Antimicrobial resistance genes in Escherichia coli strains isolated from Magellanic penguins (Spheniscus magellanicus) undergoing rehabilitation
Ana Carolina EwbankMuseo del Jade
Ana Carolina Ewbank, Marcos Paulo Vieira Cunha, Maria Flavia Lopes Guerra, Carlos Sacristán, Juliana Yuri Saviolli, Ralph Eric Thijl Vanstreels, Luis Felipe Mayorga, Terezinha Knöbl, Vania Maria de Carvalho, José Luiz Catão-Dias
Antimicrobial resistance is a primary global One Health issue of Public Health concern. Seabirds are sentinels of the marine ecosystem health, capable of reflecting natural and anthropogenic changes to the environment. We employed PCR to evaluate the presence of selected antimicrobial resistance genes (ARGs) used in human medicine, animal production and of Public Health concern (tet, qnrA, qnrB, qnrC, qnrD, qnrS, aac(6)-Ib-cr, qepA, oqxAB, blaCTX-M, blaTEM-1, blaCMY, blaSHV) in 13 Escherichia coli colonies isolated from oral and cloacal swabs of 15 Magellanic penguins (Spheniscus magellanicus) undergoing rehabilitation. These birds had not received antimicrobial treatment since their admission, 7 days prior to sampling. An antimicrobial sensitivity test (disk diffusion) showed that 69% of the E. coli strains were resistant to antimicrobials: aminoglycosides (53%), beta-lactams (38%), sulfonamides (30%), chloramphenicol (23%) tetracyclines (23%), quinolones (23%), polimixins (0%), and nitrofurans (0%). Multi-resistance was recorded in 30% of the strains. One or more ARGs were detected in 78% of the colonies: tet(D) (23%), blaTEM-1 (15%), qnrB (15%), tet(B) (8%), and tet(A) (15%). The blaTEM-1 gene is associated with with nosocomial infections and the production of extended-spectrum ?-lactamases, which confers resistance to advanced-generation cephalosporins, while qnrB has been linked to quinolone resistance. The study design did not allow to determine whether these resistant E. coli strains and the identified ARGs were present in the penguins prior to admission or were acquired at the rehabilitation center.
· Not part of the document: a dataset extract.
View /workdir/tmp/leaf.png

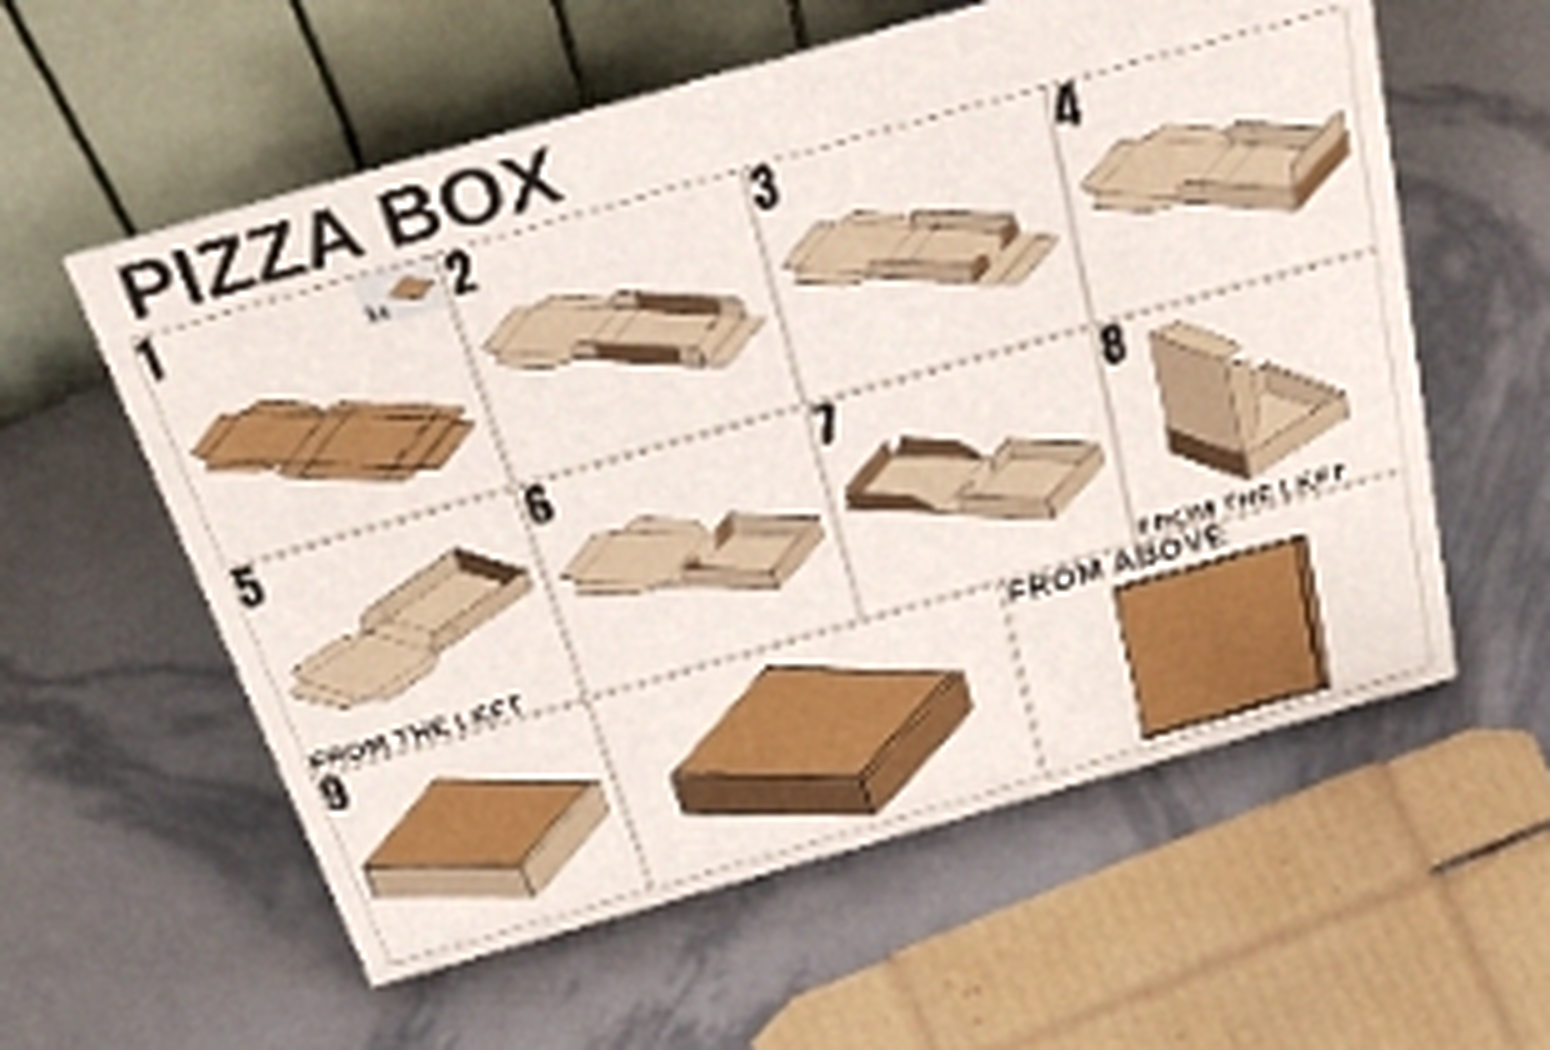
Wildlife rehabilitation centers provide a great opportunity to study ARGs in the environment-human-wildlife interface. Measures to minimize the spread of ARGs in rehabilitation centers include prescription of antimicrobial therapy only when necessary, isolation of animals undergoing antimicrobial therapy, disinfection of objects of common use and enclosures, and employment of quarantine protocols.